The Zookeeper’s Wife is a story l haven’t heard before and there were aspects of the film such as the Polish uprising that spoke of events highlighting the true courage of the population.  And although I find war films upsetting, I was glad to have the opportunity to see, hear and listen.

The soundtrack (music by Harry Gregson-Williams) is largely orchestral and atmospheric, but there’s also Antonia playing the piano that shows a tenderness in the character, the piano music heralding safety or danger.

Because the film is based on the diary writing of Antonia, there’s a depth where fear can turn to anger, where love can turn to hate and where the vulnerable become the strong.

There’s complexity shown where good people must lie to survive and those who can love can also exterminate.

There’s good and bad in all people and showing how Antonia, a tender, seemingly vulnerable woman shows inner strength to take such risks is realistically portrayed by actress, Jessica Chastain.

Seeing Jessica in another recent film, Miss Sloane, playing an emotionless character, to the extent of sociopathic behaviour, and seeing the gentle character shown here, hints at the exceptional range of Chastain, and I admit, I’m fast becoming a fan.

And Lutz Heck (Daniel Brühl), although a sometimes hateful character, was also a very believable character; Daniel Brühl, you’ll also remember from Quentin Tarantino’s, Inglourious Basterds also playing a Nazi suffering from unrequited love.

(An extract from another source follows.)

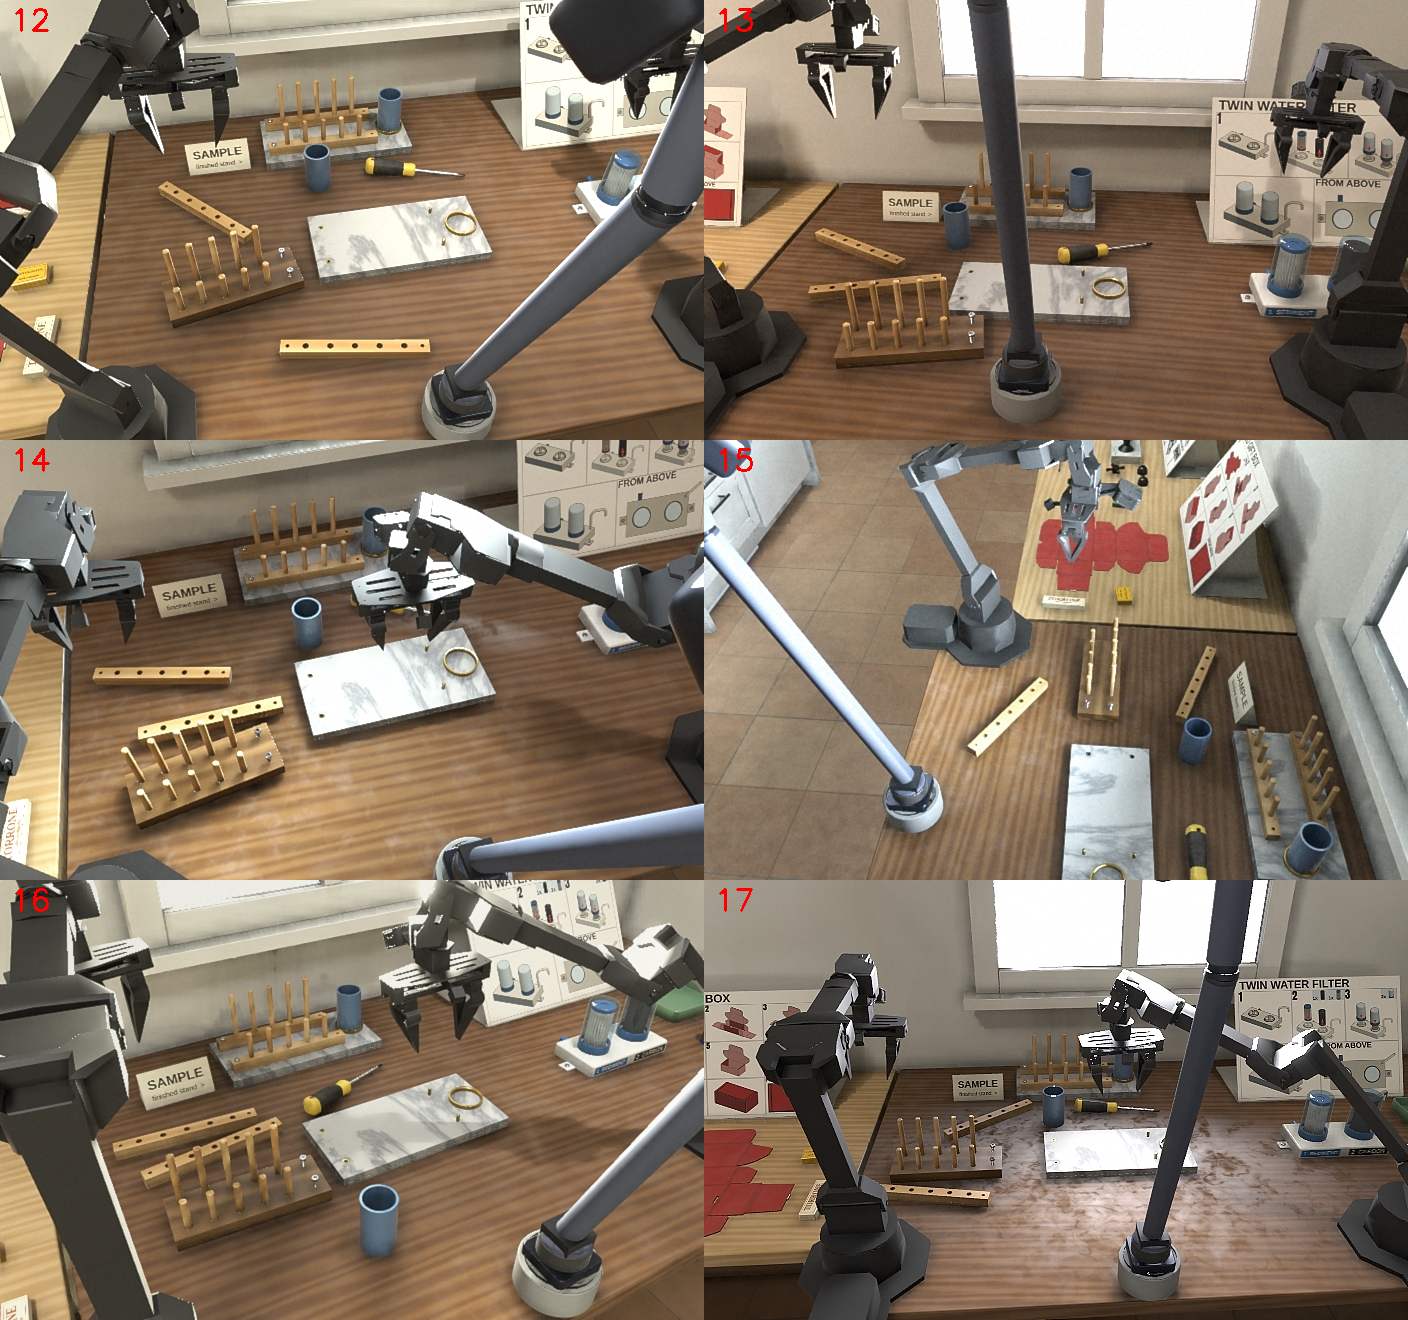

I had trouble with the English-speaking characters with a German or Polish accent, who were supposed to be, German or Polish.  But I can see the care and respect given to portray this story by showing courage and beauty but also the raw and confronting reality.

There’s a risk in making another WWII film as there’s been so many in the past, but The Zookeeper’s Wife is a moving heart-breaker with a point of difference with the addition of animals into the cast which added tragedy but also hope.